After a decade of hosting students from the Homewood campus, Peabody, and the School of Medicine, Allan Jensen, A&S '65, Med '68, and his wife, Claire, reflect that "it has been a delightful experience — some students we met with frequently, some we saw only early in their stay here. We now have friends who have graduated and moved throughout the country." The Jensens became involved because "we realized many Hopkins students from out-of-town (and their parents) would appreciate having someone here to greet them, show them around town, attend an occasional dinner or party, and be available for advice," says Allan Jensen. "We would not hesitate to recommend that other alumni get involved."

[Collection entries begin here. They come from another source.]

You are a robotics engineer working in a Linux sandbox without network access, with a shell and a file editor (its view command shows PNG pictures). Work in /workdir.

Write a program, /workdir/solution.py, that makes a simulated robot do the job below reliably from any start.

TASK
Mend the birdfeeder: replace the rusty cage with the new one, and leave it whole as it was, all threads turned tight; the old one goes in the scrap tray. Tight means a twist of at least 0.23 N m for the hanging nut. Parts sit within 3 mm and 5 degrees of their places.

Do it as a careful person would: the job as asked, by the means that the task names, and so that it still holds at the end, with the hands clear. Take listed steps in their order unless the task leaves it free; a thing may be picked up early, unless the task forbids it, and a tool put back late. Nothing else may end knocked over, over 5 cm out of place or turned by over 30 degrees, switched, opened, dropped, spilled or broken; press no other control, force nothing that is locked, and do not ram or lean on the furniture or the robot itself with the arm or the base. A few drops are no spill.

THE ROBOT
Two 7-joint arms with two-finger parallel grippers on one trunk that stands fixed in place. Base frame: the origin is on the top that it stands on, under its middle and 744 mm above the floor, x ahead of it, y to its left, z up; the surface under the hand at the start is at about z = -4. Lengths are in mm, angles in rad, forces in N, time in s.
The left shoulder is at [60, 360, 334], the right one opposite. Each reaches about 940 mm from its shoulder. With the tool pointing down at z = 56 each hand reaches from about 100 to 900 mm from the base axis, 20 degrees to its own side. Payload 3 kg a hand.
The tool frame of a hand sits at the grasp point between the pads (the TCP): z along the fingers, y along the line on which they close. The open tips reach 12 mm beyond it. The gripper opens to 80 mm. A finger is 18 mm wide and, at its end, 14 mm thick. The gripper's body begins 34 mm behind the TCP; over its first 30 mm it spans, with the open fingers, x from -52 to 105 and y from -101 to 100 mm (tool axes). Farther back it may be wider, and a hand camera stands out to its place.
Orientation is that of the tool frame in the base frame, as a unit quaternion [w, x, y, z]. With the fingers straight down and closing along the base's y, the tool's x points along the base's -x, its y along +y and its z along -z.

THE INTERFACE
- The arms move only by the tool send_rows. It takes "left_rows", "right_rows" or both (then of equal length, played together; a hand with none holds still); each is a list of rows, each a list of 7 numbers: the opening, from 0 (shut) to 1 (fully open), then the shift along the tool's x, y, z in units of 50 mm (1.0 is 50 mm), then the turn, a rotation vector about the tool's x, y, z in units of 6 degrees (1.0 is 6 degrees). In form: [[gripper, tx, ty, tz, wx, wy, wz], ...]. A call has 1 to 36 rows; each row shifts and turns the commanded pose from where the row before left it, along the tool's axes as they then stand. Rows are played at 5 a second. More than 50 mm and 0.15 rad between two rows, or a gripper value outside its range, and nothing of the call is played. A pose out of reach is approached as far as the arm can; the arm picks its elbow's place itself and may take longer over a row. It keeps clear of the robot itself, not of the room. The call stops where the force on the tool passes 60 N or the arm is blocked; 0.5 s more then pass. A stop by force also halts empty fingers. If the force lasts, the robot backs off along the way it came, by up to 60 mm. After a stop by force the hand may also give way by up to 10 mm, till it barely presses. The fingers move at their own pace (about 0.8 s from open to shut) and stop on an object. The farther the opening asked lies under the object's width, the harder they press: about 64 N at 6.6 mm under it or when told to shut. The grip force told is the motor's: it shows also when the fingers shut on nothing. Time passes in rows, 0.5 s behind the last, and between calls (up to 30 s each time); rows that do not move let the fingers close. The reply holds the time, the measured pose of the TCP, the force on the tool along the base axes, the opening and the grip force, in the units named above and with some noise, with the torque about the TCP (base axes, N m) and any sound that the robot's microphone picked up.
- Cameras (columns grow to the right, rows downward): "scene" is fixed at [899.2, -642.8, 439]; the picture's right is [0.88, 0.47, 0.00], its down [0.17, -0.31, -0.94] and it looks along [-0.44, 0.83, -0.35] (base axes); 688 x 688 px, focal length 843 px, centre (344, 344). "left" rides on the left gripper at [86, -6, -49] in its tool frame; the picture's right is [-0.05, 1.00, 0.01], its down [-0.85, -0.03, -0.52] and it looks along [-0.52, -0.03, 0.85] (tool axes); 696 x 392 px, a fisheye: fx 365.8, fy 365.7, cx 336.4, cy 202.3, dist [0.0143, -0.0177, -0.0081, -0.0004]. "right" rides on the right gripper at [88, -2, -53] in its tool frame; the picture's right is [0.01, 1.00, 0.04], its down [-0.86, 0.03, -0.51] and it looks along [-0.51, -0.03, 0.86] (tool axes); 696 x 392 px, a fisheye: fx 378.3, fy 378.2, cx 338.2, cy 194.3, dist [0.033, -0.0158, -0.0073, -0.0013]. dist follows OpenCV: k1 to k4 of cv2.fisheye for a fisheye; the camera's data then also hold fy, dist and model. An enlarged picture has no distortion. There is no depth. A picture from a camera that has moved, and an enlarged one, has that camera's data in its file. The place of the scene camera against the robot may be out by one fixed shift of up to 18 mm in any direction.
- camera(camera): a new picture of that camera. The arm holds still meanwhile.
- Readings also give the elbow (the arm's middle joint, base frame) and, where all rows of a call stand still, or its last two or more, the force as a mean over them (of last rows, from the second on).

For more information, connect at alumni.jhu.edu/host.
— Kirsten Lavin


Bill Nye's Hopkins Ties

Showing off his Johns Hopkins pedigree, William S. Nye, aka Bill Nye the Science Guy, donned a family heirloom to speak at the undergraduate diploma ceremony in May, where he was awarded an honorary degree. He sported the bow tie of his grandfather, who taught organic chemistry at the Homewood campus. Nye's father is Edwin "Ned" Nye, A&S '39.

In urging the more than 1,000 graduating seniors to solve the world's "enormous, serious, and grim" problems, the scientist/engineer/comedian imparted some sage advice, possibly passed down through the generations: "Vote. You have to. ... You saw the United States attacked on her own soil. ... You have become voters, while the U.S. retaliated to limited effect, against an elusive, nearly invisible enemy. There are probably a few things you would have done differently had you been in charge. Well, now is your chance. You live in the most powerful country on Earth. Voting is your power."